In A Song for Gracie, written by Olivia Simone and directed by David Liu, a young woman with a physical disability processes the loss of her mother through lyrical fragments and quiet epiphanies. The film weaves grief with beauty as Gracie searches for meaning -and music- amid deep emotional loss.

Simone shares, “The film is about two people from different parts of the world, different accents, different color skins going through a very human moment. It’s about seeing past disabilities and into compassion. Knowing that each moment is sacred if you choose to look deeper into your heart and cultivate love -even in the hardest times.”

Liu frames the project as a cinematic fable. “A Song for Gracie is both a love story and a ghost story. It’s about roads once taken and how the past moves in step with the present, asking us to remember every version of ourselves.” He adds, “We wanted to craft a loveetter to a disappearing, often overlooked land -the high desert.”  

Cinematographer Mike Maliwanag helped visually anchor this idea of memory as landscape, building images that evoke stillness, grief, and possibility.

GYOPO

Set in 1995 Seoul, GYOPO explores the interwoven struggles of a Korean family caught between resilience and rupture. Told through the eyes of Ji-Hoon and his siblings, the film navigates generational expectations, personal sacrifice, and the longing for stability amidst cultural transition.

Actor Woohyun Suh reflects, “GYOPO is a direct demonstration and analysis of generational relationships. Four different characters in four different stages of life -all dealing with struggles the others may never fully understand. And yet they continue to sacrifice for each other. That unspoken love is what holds them together.”

Despite its specificity, GYOPO resonates broadly. “Although the film is set in South Korea and spoken in Korean, its themes -familial sacrifice, loss of innocence, the desire to belong -are universal,” says Suh. “This film helps people realize that we, as humans, have more in common than we think.”

GOD & BUDDHA ARE FRIENDS

Writer-director Anthony Ma describes God & Buddha Are Friends as “a traumady -a traumatic comedy.” The film follows 7-year-old Andy after he receives a jade necklace from his Buddhist mother and then visits a devout Christian family. A fiery pastor convinces Andy that his necklace is a devil’s totem, leading to a culture clash that forces the boy to discover his own truth amid the chaos of adult beliefs.

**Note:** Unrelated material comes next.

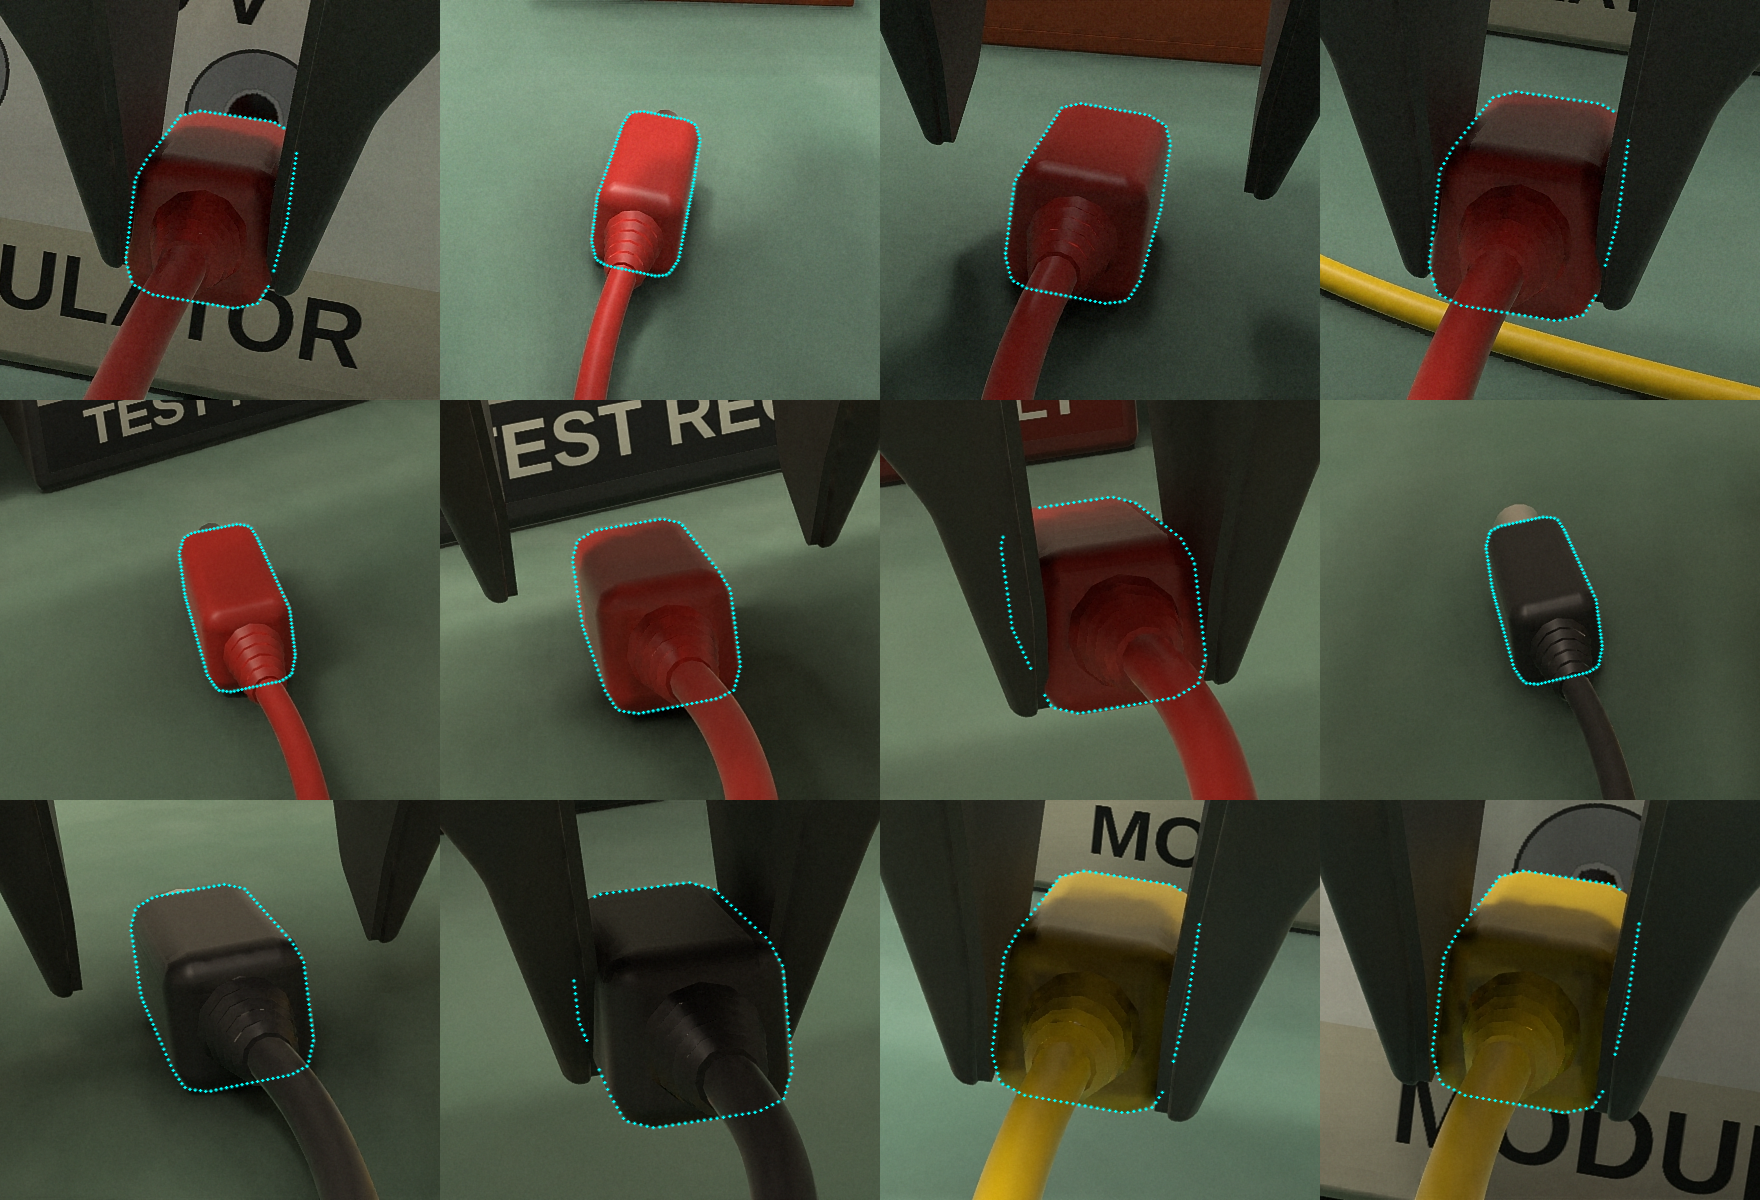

“This story is based on a real moment from my childhood,” says Ma. “It’s a love letter to my mom -a fiercely protective single mother who didn’t back down from anyone. Her strength was admirable, though sometimes intense. This film is my way of reframing the Asian American mother -not as meek or stoic, but as complex, outspoken, and powerful.”

Ma’s personal stakes were profound. “Three days into our crowdfunding campaign, my wife was diagnosed with stage 3 breast cancer. She told me to keep going. This project became my therapy -and now she’s cancer-free.”

What makes the film so resonant is its embrace of nuance. “God & Buddha Are Friends doesn’t take sides,” Ma emphasizes. “It leans into the uncomfortable middle, where love and belief can clash. That, to me, is quietly radical.”

Stories That Cross Borders and Beliefs

Whether set in 1990s Seoul, suburban California, or the parched terrain of the high desert, the Narrative Shorts of LAAPFF 2025 share a commitment to nuance. These are stories not about resolving contradiction, but living inside it -where faith and fear, tradition and transformation, memory and healing, can co-exist.